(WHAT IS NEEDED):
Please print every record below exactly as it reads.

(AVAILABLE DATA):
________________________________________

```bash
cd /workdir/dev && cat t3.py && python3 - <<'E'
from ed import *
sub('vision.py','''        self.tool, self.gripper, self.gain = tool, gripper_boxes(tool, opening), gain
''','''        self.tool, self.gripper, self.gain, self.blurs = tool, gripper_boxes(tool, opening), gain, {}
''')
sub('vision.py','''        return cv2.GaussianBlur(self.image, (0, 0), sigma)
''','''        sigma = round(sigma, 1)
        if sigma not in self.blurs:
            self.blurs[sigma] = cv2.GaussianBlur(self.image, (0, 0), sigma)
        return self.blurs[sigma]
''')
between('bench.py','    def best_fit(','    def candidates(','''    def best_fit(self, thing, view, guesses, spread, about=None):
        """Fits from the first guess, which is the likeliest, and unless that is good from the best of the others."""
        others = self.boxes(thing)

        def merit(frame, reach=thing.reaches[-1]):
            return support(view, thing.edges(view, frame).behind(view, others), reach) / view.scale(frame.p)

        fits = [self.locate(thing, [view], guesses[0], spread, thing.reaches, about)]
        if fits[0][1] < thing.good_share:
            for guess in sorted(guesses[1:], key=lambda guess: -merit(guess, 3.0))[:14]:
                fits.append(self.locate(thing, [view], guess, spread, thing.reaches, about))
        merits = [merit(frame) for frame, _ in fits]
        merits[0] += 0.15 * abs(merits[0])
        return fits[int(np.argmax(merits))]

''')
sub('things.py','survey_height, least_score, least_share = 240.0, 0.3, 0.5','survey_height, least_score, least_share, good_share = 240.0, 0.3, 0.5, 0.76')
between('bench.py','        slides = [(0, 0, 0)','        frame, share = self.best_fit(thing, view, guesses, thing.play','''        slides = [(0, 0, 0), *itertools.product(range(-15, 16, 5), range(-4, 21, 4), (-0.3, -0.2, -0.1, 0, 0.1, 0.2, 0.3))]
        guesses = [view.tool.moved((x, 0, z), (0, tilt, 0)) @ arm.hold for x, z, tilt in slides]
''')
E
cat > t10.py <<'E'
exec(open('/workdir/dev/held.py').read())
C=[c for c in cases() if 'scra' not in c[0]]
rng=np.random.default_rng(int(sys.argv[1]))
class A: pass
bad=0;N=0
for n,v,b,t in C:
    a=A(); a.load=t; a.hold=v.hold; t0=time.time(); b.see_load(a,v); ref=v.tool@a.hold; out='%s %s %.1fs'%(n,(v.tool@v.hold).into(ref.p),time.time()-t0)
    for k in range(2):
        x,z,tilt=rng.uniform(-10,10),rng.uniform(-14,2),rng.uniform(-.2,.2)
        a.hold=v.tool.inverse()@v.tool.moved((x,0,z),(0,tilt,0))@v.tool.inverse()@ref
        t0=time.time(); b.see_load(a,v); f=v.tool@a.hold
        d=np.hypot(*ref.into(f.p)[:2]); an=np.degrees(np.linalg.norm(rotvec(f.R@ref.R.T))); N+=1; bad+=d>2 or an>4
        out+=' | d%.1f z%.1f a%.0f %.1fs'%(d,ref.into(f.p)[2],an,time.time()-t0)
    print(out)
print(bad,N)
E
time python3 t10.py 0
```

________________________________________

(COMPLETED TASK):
```bash
cd /workdir/dev && cat t3.py && python3 - <<'E'
from ed import *
sub('vision.py','''        self.tool, self.gripper, self.gain = tool, gripper_boxes(tool, opening), gain
''','''        self.tool, self.gripper, self.gain, self.blurs = tool, gripper_boxes(tool, opening), gain, {}
''')
sub('vision.py','''        return cv2.GaussianBlur(self.image, (0, 0), sigma)
''','''        sigma = round(sigma, 1)
        if sigma not in self.blurs:
            self.blurs[sigma] = cv2.GaussianBlur(self.image, (0, 0), sigma)
        return self.blurs[sigma]
''')
between('bench.py','    def best_fit(','    def candidates(','''    def best_fit(self, thing, view, guesses, spread, about=None):
        """Fits from the first guess, which is the likeliest, and unless that is good from the best of the others."""
        others = self.boxes(thing)

        def merit(frame, reach=thing.reaches[-1]):
            return support(view, thing.edges(view, frame).behind(view, others), reach) / view.scale(frame.p)

        fits = [self.locate(thing, [view], guesses[0], spread, thing.reaches, about)]
        if fits[0][1] < thing.good_share:
            for guess in sorted(guesses[1:], key=lambda guess: -merit(guess, 3.0))[:14]:
                fits.append(self.locate(thing, [view], guess, spread, thing.reaches, about))
        merits = [merit(frame) for frame, _ in fits]
        merits[0] += 0.15 * abs(merits[0])
        return fits[int(np.argmax(merits))]

''')
sub('things.py','survey_height, least_score, least_share = 240.0, 0.3, 0.5','survey_height, least_score, least_share, good_share = 240.0, 0.3, 0.5, 0.76')
between('bench.py','        slides = [(0, 0, 0)','        frame, share = self.best_fit(thing, view, guesses, thing.play','''        slides = [(0, 0, 0), *itertools.product(range(-15, 16, 5), range(-4, 21, 4), (-0.3, -0.2, -0.1, 0, 0.1, 0.2, 0.3))]
        guesses = [view.tool.moved((x, 0, z), (0, tilt, 0)) @ arm.hold for x, z, tilt in slides]
''')
E
cat > t10.py <<'E'
exec(open('/workdir/dev/held.py').read())
C=[c for c in cases() if 'scra' not in c[0]]
rng=np.random.default_rng(int(sys.argv[1]))
class A: pass
bad=0;N=0
for n,v,b,t in C:
    a=A(); a.load=t; a.hold=v.hold; t0=time.time(); b.see_load(a,v); ref=v.tool@a.hold; out='%s %s %.1fs'%(n,(v.tool@v.hold).into(ref.p),time.time()-t0)
    for k in range(2):
        x,z,tilt=rng.uniform(-10,10),rng.uniform(-14,2),rng.uniform(-.2,.2)
        a.hold=v.tool.inverse()@v.tool.moved((x,0,z),(0,tilt,0))@v.tool.inverse()@ref
        t0=time.time(); b.see_load(a,v); f=v.tool@a.hold
        d=np.hypot(*ref.into(f.p)[:2]); an=np.degrees(np.linalg.norm(rotvec(f.R@ref.R.T))); N+=1; bad+=d>2 or an>4
        out+=' | d%.1f z%.1f a%.0f %.1fs'%(d,ref.into(f.p)[2],an,time.time()-t0)
    print(out)
print(bad,N)
E
time python3 t10.py 0
```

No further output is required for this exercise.